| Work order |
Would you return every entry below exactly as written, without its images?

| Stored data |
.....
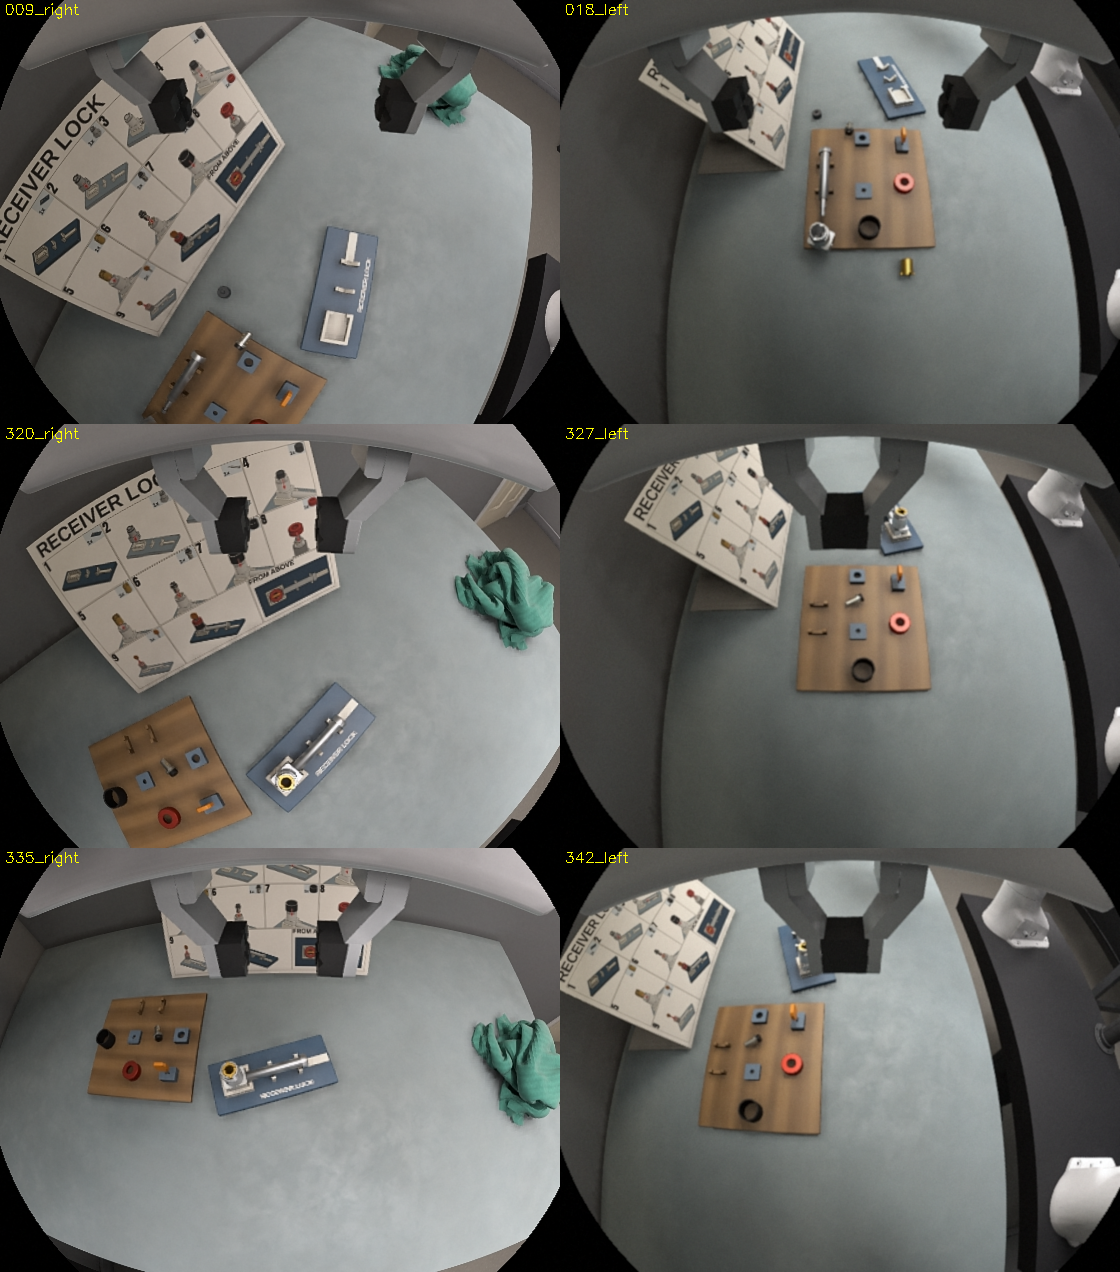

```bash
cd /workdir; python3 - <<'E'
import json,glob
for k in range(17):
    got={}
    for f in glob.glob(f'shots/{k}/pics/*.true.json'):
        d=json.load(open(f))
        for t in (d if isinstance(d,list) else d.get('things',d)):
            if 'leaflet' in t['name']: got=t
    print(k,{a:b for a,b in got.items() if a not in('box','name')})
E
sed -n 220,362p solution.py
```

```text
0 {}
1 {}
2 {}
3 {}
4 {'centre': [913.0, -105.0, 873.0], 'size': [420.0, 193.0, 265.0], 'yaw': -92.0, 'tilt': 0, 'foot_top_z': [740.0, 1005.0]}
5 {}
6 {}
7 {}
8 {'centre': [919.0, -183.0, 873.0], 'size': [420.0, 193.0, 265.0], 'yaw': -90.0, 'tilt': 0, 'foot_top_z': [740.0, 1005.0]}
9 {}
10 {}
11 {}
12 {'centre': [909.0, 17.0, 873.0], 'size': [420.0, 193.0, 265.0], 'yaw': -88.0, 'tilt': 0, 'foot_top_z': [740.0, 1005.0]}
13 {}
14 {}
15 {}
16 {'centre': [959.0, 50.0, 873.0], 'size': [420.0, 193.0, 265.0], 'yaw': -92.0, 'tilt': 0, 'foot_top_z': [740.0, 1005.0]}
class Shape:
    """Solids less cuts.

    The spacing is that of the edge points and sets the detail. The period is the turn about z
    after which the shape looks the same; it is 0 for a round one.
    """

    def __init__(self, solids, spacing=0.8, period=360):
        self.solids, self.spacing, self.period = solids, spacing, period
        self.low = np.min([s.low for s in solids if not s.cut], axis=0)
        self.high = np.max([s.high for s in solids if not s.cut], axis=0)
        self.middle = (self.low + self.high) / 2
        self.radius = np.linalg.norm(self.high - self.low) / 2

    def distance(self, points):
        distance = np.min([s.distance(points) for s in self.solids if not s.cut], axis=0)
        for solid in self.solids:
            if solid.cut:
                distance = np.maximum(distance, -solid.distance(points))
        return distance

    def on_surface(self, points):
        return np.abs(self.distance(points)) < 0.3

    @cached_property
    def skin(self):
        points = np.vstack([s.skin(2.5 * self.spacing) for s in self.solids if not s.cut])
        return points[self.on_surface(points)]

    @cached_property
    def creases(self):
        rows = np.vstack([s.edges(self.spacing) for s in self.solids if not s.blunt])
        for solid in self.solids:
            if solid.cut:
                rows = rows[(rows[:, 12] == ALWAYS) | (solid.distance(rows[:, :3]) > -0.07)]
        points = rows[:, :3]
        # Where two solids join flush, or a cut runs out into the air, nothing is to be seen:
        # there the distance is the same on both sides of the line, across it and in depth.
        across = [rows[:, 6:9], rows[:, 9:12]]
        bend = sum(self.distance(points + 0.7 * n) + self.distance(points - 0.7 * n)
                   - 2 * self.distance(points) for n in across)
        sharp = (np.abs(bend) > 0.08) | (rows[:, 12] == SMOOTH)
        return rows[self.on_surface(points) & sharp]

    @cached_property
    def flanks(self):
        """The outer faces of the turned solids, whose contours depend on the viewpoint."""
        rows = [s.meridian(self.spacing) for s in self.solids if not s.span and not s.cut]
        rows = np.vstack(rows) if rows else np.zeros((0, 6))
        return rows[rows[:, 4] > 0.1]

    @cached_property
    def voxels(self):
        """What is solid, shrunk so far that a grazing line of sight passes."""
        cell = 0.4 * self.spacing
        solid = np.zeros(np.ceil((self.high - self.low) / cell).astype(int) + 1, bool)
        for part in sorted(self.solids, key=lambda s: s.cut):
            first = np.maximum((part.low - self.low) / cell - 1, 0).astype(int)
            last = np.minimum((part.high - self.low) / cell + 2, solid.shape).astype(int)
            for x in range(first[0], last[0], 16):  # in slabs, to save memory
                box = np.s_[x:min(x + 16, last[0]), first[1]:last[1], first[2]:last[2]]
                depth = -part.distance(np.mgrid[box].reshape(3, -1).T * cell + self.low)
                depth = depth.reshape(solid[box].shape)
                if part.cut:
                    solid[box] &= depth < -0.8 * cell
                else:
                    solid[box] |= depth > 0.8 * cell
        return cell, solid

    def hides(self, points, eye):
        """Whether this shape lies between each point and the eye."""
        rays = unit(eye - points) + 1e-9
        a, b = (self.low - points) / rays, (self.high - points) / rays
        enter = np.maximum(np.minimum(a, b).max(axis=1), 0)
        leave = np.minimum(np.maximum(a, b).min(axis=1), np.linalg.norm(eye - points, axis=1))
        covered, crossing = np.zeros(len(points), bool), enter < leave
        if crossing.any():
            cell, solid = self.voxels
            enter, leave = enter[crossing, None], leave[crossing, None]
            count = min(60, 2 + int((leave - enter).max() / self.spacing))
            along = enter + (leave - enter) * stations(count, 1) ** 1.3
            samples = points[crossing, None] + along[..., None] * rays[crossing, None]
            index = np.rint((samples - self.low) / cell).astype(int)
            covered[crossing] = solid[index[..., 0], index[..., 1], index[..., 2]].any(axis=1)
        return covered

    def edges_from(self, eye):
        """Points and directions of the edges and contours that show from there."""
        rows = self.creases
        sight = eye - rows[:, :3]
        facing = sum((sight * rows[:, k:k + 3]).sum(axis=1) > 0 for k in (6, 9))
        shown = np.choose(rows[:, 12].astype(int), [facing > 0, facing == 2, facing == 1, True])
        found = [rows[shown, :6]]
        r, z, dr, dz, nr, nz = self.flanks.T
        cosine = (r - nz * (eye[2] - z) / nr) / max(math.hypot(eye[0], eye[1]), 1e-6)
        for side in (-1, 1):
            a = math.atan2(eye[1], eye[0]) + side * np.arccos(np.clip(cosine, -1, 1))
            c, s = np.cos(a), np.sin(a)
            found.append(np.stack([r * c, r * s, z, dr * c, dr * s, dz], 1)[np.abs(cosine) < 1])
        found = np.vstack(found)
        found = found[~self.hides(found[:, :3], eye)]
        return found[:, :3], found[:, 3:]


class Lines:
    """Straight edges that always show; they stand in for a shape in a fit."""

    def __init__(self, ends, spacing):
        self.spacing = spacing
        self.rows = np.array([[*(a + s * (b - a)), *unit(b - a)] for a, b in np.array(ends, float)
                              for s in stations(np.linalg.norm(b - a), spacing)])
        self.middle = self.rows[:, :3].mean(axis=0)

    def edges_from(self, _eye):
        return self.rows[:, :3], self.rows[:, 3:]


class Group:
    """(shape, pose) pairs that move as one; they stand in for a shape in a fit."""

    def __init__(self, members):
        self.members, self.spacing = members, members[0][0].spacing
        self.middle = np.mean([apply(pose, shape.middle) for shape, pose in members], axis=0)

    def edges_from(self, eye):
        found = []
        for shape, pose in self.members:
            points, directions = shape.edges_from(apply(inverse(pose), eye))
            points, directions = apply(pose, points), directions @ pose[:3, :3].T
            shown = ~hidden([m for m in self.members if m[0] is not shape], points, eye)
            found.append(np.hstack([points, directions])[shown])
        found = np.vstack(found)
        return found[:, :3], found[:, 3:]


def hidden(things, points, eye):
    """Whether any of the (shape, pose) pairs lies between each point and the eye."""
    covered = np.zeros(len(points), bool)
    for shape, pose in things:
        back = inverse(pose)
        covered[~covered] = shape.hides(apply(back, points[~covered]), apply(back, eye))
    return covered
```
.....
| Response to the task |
```bash
cd /workdir; python3 - <<'E'
import json,glob
for k in range(17):
    got={}
    for f in glob.glob(f'shots/{k}/pics/*.true.json'):
        d=json.load(open(f))
        for t in (d if isinstance(d,list) else d.get('things',d)):
            if 'leaflet' in t['name']: got=t
    print(k,{a:b for a,b in got.items() if a not in('box','name')})
E
sed -n 220,362p solution.py
```

```text
0 {}
1 {}
2 {}
3 {}
4 {'centre': [913.0, -105.0, 873.0], 'size': [420.0, 193.0, 265.0], 'yaw': -92.0, 'tilt': 0, 'foot_top_z': [740.0, 1005.0]}
5 {}
6 {}
7 {}
8 {'centre': [919.0, -183.0, 873.0], 'size': [420.0, 193.0, 265.0], 'yaw': -90.0, 'tilt': 0, 'foot_top_z': [740.0, 1005.0]}
9 {}
10 {}
11 {}
12 {'centre': [909.0, 17.0, 873.0], 'size': [420.0, 193.0, 265.0], 'yaw': -88.0, 'tilt': 0, 'foot_top_z': [740.0, 1005.0]}
13 {}
14 {}
15 {}
16 {'centre': [959.0, 50.0, 873.0], 'size': [420.0, 193.0, 265.0], 'yaw': -92.0, 'tilt': 0, 'foot_top_z': [740.0, 1005.0]}
class Shape:
    """Solids less cuts.

    The spacing is that of the edge points and sets the detail. The period is the turn about z
    after which the shape looks the same; it is 0 for a round one.
    """

    def __init__(self, solids, spacing=0.8, period=360):
        self.solids, self.spacing, self.period = solids, spacing, period
        self.low = np.min([s.low for s in solids if not s.cut], axis=0)
        self.high = np.max([s.high for s in solids if not s.cut], axis=0)
        self.middle = (self.low + self.high) / 2
        self.radius = np.linalg.norm(self.high - self.low) / 2

    def distance(self, points):
        distance = np.min([s.distance(points) for s in self.solids if not s.cut], axis=0)
        for solid in self.solids:
            if solid.cut:
                distance = np.maximum(distance, -solid.distance(points))
        return distance

    def on_surface(self, points):
        return np.abs(self.distance(points)) < 0.3

    @cached_property
    def skin(self):
        points = np.vstack([s.skin(2.5 * self.spacing) for s in self.solids if not s.cut])
        return points[self.on_surface(points)]

    @cached_property
    def creases(self):
        rows = np.vstack([s.edges(self.spacing) for s in self.solids if not s.blunt])
        for solid in self.solids:
            if solid.cut:
                rows = rows[(rows[:, 12] == ALWAYS) | (solid.distance(rows[:, :3]) > -0.07)]
        points = rows[:, :3]
        # Where two solids join flush, or a cut runs out into the air, nothing is to be seen:
        # there the distance is the same on both sides of the line, across it and in depth.
        across = [rows[:, 6:9], rows[:, 9:12]]
        bend = sum(self.distance(points + 0.7 * n) + self.distance(points - 0.7 * n)
                   - 2 * self.distance(points) for n in across)
        sharp = (np.abs(bend) > 0.08) | (rows[:, 12] == SMOOTH)
        return rows[self.on_surface(points) & sharp]

    @cached_property
    def flanks(self):
        """The outer faces of the turned solids, whose contours depend on the viewpoint."""
        rows = [s.meridian(self.spacing) for s in self.solids if not s.span and not s.cut]
        rows = np.vstack(rows) if rows else np.zeros((0, 6))
        return rows[rows[:, 4] > 0.1]

    @cached_property
    def voxels(self):
        """What is solid, shrunk so far that a grazing line of sight passes."""
        cell = 0.4 * self.spacing
        solid = np.zeros(np.ceil((self.high - self.low) / cell).astype(int) + 1, bool)
        for part in sorted(self.solids, key=lambda s: s.cut):
            first = np.maximum((part.low - self.low) / cell - 1, 0).astype(int)
            last = np.minimum((part.high - self.low) / cell + 2, solid.shape).astype(int)
            for x in range(first[0], last[0], 16):  # in slabs, to save memory
                box = np.s_[x:min(x + 16, last[0]), first[1]:last[1], first[2]:last[2]]
                depth = -part.distance(np.mgrid[box].reshape(3, -1).T * cell + self.low)
                depth = depth.reshape(solid[box].shape)
                if part.cut:
                    solid[box] &= depth < -0.8 * cell
                else:
                    solid[box] |= depth > 0.8 * cell
        return cell, solid

    def hides(self, points, eye):
        """Whether this shape lies between each point and the eye."""
        rays = unit(eye - points) + 1e-9
        a, b = (self.low - points) / rays, (self.high - points) / rays
        enter = np.maximum(np.minimum(a, b).max(axis=1), 0)
        leave = np.minimum(np.maximum(a, b).min(axis=1), np.linalg.norm(eye - points, axis=1))
        covered, crossing = np.zeros(len(points), bool), enter < leave
        if crossing.any():
            cell, solid = self.voxels
            enter, leave = enter[crossing, None], leave[crossing, None]
            count = min(60, 2 + int((leave - enter).max() / self.spacing))
            along = enter + (leave - enter) * stations(count, 1) ** 1.3
            samples = points[crossing, None] + along[..., None] * rays[crossing, None]
            index = np.rint((samples - self.low) / cell).astype(int)
            covered[crossing] = solid[index[..., 0], index[..., 1], index[..., 2]].any(axis=1)
        return covered

    def edges_from(self, eye):
        """Points and directions of the edges and contours that show from there."""
        rows = self.creases
        sight = eye - rows[:, :3]
        facing = sum((sight * rows[:, k:k + 3]).sum(axis=1) > 0 for k in (6, 9))
        shown = np.choose(rows[:, 12].astype(int), [facing > 0, facing == 2, facing == 1, True])
        found = [rows[shown, :6]]
        r, z, dr, dz, nr, nz = self.flanks.T
        cosine = (r - nz * (eye[2] - z) / nr) / max(math.hypot(eye[0], eye[1]), 1e-6)
        for side in (-1, 1):
            a = math.atan2(eye[1], eye[0]) + side * np.arccos(np.clip(cosine, -1, 1))
            c, s = np.cos(a), np.sin(a)
            found.append(np.stack([r * c, r * s, z, dr * c, dr * s, dz], 1)[np.abs(cosine) < 1])
        found = np.vstack(found)
        found = found[~self.hides(found[:, :3], eye)]
        return found[:, :3], found[:, 3:]


class Lines:
    """Straight edges that always show; they stand in for a shape in a fit."""

    def __init__(self, ends, spacing):
        self.spacing = spacing
        self.rows = np.array([[*(a + s * (b - a)), *unit(b - a)] for a, b in np.array(ends, float)
                              for s in stations(np.linalg.norm(b - a), spacing)])
        self.middle = self.rows[:, :3].mean(axis=0)

    def edges_from(self, _eye):
        return self.rows[:, :3], self.rows[:, 3:]


class Group:
    """(shape, pose) pairs that move as one; they stand in for a shape in a fit."""

    def __init__(self, members):
        self.members, self.spacing = members, members[0][0].spacing
        self.middle = np.mean([apply(pose, shape.middle) for shape, pose in members], axis=0)

    def edges_from(self, eye):
        found = []
        for shape, pose in self.members:
            points, directions = shape.edges_from(apply(inverse(pose), eye))
            points, directions = apply(pose, points), directions @ pose[:3, :3].T
            shown = ~hidden([m for m in self.members if m[0] is not shape], points, eye)
            found.append(np.hstack([points, directions])[shown])
        found = np.vstack(found)
        return found[:, :3], found[:, 3:]


def hidden(things, points, eye):
    """Whether any of the (shape, pose) pairs lies between each point and the eye."""
    covered = np.zeros(len(points), bool)
    for shape, pose in things:
        back = inverse(pose)
        covered[~covered] = shape.hides(apply(back, points[~covered]), apply(back, eye))
    return covered
```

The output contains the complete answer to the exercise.